By assuming \(\epsilon _{\mathrm {axu}} \approx 2/2^{n}\) and \(\epsilon _{\mathrm {reg}} \approx 2/2^{n}\), the above bound is simplified to

$$\begin{aligned} \mathbf {Adv}^{\mathrm {MAC}}_{\mathsf {nEHtM}_p}(\eta , q_m, q_v, 2p)\le & {} \frac{80q_m^3}{2^{2n}} + \frac{4(q_m + q_v)}{2^n} + \frac{4p \sqrt{3nq_m}}{2^n} + \frac{12\eta ^2}{2^{2n}}\bigg (q_m+2p\bigg )^2 \\+ & {} (p+q_m)\bigg (\frac{200pq_m}{2^{2n}} + \frac{96pq_m^2}{2^{3n}} + \frac{4\eta }{2^n}\bigg ) + \frac{2\eta q_v}{2^n} + \frac{4p^2q_v}{2^{2n}} \\+ & {} \frac{2}{2^n} + \frac{2\eta }{2^n} . \end{aligned}$$

We defer the proof of this theorem in Sect. 5. The forging advantage of \(\textsf {nEHtM}_p\) for \(\eta \le 2^{n/3}\), \(q_m \le 2^{2n/3}\) and \(p \le 2^{2n/3}\) is thus given by

$$\begin{aligned} \mathbf {Adv}^{\mathrm {MAC}}_{\mathsf {nEHtM}_p}(q_m, q_v, 2p) \le \bigg (\frac{29q_m}{2^{2n/3}} + \frac{6q_v}{2^{2n/3}} + \frac{28p}{2^{2n/3}}\bigg ) + \frac{296p^2q_m}{2^{2n}} + \frac{296pq^2_m}{2^{2n}} + \frac{4p^2q_v}{2^{2n}} + \frac{4}{2^{2n/3}}. \end{aligned}$$

4.2 Matching Attack on \(\textsf {nEHtM}_p\)

In this section we show a matching attack on \(\textsf {nEHtM}_p\) with \(2^{2n/3}\) signing queries and total \(2^{2n/3}+2\) primitive queries. For carrying out the attack, we consider the following version of Polyhash function, a specific instantiation of an axu and ar hash function: for a message m, if the size of m is not a multiple of n, where n is the key size of the hash function, then we first apply an injective padding (e.g., \(10^*\)) on it to generate a padded message \(m'\).

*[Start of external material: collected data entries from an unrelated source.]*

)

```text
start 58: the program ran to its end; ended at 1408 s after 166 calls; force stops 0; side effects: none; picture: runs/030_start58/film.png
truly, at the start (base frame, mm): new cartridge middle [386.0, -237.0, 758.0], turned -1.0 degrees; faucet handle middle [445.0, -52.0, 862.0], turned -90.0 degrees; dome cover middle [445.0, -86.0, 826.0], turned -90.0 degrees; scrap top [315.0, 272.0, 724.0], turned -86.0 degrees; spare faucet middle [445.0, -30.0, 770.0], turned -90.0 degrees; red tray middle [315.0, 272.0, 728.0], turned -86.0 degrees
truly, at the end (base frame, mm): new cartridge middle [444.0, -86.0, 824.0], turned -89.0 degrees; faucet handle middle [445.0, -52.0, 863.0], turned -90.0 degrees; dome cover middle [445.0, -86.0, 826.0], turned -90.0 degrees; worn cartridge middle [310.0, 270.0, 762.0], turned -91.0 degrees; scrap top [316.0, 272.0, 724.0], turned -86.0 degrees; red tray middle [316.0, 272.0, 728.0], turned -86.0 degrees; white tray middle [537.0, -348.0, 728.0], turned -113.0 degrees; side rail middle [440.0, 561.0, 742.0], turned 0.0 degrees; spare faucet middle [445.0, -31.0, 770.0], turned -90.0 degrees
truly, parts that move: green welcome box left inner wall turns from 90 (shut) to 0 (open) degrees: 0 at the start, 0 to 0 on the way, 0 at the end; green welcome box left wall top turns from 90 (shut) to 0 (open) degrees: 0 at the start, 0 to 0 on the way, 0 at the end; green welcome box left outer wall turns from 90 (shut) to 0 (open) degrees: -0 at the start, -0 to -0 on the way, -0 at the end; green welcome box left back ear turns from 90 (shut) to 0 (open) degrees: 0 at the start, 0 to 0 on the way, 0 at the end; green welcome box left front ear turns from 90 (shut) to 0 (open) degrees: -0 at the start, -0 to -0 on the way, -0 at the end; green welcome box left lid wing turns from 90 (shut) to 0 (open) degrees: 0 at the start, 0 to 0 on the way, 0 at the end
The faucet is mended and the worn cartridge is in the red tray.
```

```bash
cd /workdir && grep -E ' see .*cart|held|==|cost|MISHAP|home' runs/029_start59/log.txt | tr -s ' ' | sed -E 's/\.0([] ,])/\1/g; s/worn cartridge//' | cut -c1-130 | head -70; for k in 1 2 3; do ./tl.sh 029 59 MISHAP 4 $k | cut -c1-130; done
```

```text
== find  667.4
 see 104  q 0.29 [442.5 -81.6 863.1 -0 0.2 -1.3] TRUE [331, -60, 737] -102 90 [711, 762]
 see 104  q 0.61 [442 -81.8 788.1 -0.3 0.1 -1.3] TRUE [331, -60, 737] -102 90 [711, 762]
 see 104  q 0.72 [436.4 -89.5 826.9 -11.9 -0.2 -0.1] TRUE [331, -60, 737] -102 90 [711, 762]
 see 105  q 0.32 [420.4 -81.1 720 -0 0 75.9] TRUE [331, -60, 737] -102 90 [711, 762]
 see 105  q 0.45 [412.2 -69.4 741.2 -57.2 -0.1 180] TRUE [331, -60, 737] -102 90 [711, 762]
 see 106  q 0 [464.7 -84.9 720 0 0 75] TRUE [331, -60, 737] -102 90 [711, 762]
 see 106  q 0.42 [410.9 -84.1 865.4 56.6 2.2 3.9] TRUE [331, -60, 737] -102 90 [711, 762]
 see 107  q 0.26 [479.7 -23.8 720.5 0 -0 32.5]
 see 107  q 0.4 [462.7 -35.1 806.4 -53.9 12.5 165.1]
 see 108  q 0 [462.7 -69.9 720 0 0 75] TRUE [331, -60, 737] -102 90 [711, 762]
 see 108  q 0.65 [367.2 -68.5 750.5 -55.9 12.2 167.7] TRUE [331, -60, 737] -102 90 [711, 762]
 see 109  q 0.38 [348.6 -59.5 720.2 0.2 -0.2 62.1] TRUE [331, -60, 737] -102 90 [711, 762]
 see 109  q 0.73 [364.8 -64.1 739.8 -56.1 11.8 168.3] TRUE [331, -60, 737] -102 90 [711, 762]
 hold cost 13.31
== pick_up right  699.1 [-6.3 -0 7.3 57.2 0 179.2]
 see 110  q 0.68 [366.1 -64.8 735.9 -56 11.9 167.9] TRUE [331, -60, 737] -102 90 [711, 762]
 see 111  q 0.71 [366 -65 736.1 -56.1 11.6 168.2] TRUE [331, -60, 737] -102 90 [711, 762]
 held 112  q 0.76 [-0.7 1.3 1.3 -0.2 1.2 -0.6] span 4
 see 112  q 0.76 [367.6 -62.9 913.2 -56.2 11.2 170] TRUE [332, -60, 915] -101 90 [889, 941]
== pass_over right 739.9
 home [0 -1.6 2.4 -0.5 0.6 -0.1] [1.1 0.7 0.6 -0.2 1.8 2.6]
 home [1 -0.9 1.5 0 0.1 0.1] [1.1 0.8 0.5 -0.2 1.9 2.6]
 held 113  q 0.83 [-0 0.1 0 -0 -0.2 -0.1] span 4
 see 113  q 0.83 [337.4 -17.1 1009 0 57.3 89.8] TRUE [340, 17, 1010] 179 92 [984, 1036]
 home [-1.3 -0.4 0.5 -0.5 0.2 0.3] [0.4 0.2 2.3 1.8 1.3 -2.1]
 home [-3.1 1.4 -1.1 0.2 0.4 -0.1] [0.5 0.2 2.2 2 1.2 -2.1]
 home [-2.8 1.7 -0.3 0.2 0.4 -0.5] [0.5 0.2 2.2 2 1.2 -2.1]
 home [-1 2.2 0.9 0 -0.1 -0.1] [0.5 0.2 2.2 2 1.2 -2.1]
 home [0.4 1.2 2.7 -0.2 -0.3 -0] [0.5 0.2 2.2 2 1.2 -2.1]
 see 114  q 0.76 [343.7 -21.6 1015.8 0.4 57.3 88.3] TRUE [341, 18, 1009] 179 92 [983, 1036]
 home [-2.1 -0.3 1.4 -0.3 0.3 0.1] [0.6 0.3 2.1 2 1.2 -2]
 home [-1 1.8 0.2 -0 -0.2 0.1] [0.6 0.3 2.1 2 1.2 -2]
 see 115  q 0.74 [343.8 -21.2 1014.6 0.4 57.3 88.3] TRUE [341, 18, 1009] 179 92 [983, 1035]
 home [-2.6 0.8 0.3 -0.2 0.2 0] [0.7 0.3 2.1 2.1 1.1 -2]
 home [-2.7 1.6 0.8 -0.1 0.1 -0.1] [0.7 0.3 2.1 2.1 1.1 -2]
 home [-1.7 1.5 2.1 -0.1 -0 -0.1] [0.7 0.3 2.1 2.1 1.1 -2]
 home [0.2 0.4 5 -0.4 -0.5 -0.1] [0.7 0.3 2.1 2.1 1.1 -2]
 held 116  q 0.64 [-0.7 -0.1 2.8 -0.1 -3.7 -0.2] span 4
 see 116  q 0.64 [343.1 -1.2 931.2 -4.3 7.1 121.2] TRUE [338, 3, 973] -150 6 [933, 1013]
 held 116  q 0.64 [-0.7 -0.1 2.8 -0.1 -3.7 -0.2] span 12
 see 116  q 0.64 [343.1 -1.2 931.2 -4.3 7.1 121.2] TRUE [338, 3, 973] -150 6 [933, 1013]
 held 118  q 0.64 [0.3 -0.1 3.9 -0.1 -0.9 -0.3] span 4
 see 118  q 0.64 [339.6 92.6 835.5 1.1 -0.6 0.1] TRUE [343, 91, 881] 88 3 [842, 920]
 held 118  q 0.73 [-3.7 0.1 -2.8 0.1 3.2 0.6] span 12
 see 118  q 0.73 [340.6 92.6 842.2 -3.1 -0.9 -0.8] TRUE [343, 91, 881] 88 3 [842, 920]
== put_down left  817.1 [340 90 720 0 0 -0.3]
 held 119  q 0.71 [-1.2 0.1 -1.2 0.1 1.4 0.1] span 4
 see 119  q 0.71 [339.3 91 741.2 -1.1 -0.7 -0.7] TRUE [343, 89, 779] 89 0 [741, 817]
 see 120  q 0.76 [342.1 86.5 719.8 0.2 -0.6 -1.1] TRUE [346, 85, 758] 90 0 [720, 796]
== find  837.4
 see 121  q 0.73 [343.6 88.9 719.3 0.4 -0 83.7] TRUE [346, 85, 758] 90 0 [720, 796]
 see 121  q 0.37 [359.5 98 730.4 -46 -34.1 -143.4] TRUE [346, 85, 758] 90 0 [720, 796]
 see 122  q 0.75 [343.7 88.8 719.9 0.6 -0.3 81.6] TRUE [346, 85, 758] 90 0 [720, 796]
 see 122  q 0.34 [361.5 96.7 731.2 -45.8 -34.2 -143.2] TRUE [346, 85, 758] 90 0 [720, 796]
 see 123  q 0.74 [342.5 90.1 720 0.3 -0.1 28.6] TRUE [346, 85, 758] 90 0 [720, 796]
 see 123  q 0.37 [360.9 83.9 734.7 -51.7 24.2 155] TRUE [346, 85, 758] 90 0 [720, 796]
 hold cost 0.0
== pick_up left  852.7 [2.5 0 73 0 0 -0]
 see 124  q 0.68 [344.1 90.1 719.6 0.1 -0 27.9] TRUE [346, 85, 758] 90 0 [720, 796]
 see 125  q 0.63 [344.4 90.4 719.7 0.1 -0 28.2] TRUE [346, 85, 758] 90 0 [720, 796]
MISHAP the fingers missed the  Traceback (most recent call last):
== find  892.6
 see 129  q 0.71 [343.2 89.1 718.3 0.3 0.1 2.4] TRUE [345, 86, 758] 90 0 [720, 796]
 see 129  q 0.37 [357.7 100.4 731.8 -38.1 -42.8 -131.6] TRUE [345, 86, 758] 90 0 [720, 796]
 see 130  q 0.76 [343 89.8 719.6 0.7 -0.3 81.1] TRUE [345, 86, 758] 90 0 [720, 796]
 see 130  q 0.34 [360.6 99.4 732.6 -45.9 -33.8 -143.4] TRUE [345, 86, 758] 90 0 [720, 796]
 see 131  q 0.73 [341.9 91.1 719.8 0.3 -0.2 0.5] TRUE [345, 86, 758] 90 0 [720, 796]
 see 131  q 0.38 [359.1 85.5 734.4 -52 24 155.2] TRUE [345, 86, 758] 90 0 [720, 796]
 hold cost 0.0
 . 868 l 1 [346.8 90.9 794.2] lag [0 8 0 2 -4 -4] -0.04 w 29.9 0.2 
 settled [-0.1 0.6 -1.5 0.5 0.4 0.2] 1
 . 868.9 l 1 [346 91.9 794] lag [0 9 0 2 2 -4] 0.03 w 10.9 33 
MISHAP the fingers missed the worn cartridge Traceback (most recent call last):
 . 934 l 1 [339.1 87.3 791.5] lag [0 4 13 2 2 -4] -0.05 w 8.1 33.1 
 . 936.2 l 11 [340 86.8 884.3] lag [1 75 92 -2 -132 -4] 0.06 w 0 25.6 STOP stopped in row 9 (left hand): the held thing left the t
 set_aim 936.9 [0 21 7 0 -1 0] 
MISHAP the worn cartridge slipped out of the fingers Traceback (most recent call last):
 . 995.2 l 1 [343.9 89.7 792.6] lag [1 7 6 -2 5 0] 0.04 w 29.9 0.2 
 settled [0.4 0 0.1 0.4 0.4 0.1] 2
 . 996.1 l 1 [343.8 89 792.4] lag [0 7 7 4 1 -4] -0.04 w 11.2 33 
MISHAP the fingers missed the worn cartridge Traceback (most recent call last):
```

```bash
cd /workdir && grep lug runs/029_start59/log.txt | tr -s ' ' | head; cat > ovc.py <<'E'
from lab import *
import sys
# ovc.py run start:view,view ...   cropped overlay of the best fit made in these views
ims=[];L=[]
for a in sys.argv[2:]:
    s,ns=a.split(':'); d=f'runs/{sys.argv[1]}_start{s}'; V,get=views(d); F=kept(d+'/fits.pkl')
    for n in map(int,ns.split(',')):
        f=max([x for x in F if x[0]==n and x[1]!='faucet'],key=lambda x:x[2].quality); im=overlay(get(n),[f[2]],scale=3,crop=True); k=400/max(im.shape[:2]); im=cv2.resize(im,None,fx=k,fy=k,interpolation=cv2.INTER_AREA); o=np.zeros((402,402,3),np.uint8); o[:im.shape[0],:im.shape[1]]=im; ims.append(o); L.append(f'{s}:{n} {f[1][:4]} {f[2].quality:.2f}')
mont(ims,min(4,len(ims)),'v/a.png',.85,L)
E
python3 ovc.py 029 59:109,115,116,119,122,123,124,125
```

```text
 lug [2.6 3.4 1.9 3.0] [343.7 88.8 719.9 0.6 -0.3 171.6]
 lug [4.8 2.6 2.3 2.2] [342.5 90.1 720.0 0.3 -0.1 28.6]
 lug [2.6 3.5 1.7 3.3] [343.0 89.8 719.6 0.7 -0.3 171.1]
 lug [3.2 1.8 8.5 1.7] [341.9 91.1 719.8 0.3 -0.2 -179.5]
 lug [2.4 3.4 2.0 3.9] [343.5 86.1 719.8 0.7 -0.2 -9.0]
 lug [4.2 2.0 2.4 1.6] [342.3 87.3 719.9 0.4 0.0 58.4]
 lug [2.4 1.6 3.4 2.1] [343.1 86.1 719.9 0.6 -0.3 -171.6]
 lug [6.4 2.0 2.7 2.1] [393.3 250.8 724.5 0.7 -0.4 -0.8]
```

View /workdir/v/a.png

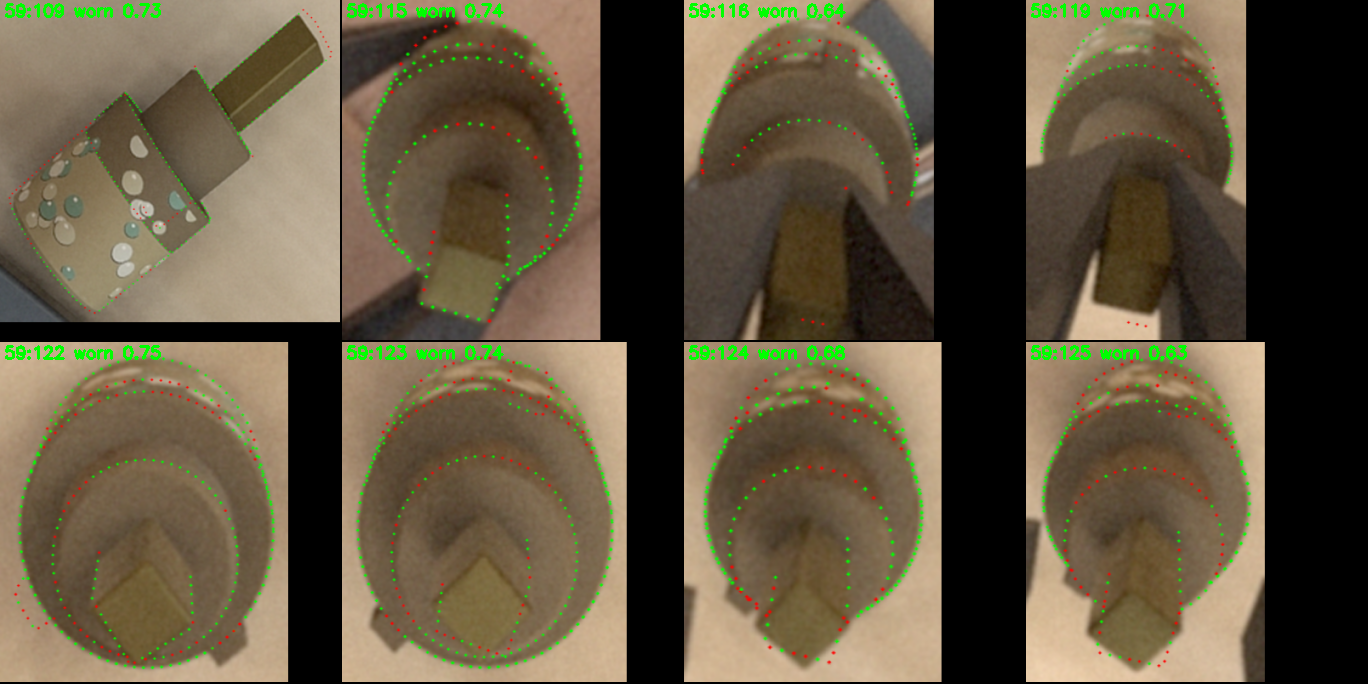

Then the output of the hash function for \(m'\) is computed as follows:

$$\textsf {Poly}_{k_h}(m') = k_h^{l+1} \oplus k_h^{l} \cdot m'_{l} \oplus k_h^{l-1} m'_{l-1} \oplus \ldots \oplus k_h \cdot m'_{1},$$

where l denotes the number of message blocks of \(m'\) and \(m'_i\) denotes the i-th message block of \(m'\). Now, it is easy to see that the hash function is \((l_{\max }+1)/2^n\)-secure axu and ar hash function, where \(l_{\max }\) is the maximum number of message blocks allowed. With this instance of the hash function of \(\textsf {nEHtM}_p\), we mount the following attack. To begin with, we exploit bad event B.1 to mount the attack on the construction. We construct a deterministic adversary \(\textsf {A}\) that forges \(\textsf {nEHtM}_p\) by making \(2^{2n/3}\) signing queries and total \(2^{2n/3} + 2\) many primitive queries to \(\pi \) as follows:

Attack Algorithm:

  1. 1.

    \(\textsf {A}\) first chooses a single block message m consisting of all zeroes, i.e., \(m = 0^n\).

  2. 2.

    Then \(\textsf {A}\) makes \(2^{2n/3}\) signing queries with \((\nu _j, m)\) and obtains the tag \(t_j\) for \(j \in [2^{2n/3}]\), where \(\nu _j = 0^{n/3-1} \Vert \langle j \rangle _{2n/3}\).

  3. 3.

    \(\textsf {A}\) makes \(2^{2n/3-1}\) forward primitive queries to \(\pi \) with \(x^{1}_j\) and obtains the output \(y^{1}_j\) for \(j \in [2^{2n/3-1}]\), where \(x^1_j = 0 \Vert \langle j \rangle _{2n/3-1} \Vert 0^{n/3}\).

  4. 4.

    \(\textsf {A}\) makes again \(2^{2n/3-1}\) forward primitive queries to \(\pi \) with \(x^{2}_j\) and obtains the output \(y^{2}_j\) for \(j \in [2^{2n/3-1}]\), where \(x^2_j = 1 \Vert \textsf {left}_{n/3-1}(\langle j \rangle _{2n/3-1}) \Vert 0^{n/3} \Vert \textsf {right}_{n/3}(\langle j \rangle _{2n/3-1})\).

  5. 5.

    Then, \(\textsf {A}\) finds a tripet \((i, j, l) \in [2^{2n/3}] \times [2^{2n/3-1}] \times [2^{2n/3-1}]\) such that \(t_i = y^1_j \oplus y^1_l\).

  6. 6.

    \(\textsf {A}\) makes two additional forward primitive queries to \(\pi \) with \(x^1_{\star } = x^1_j \oplus 0 \Vert 1^{n-1}\) and \(x^2_{\star } = x^2_k \oplus 0 \Vert 1^{n-1}\). Let the received response be \(y^1_{\star }\) and \(y^2_{\star }\) respectively.

  7. 7.

    Finally, \(\textsf {A}\) forges with \((\nu _i \oplus 1^{n-1}, m, y^1_{\star } \oplus y^2_{\star })\).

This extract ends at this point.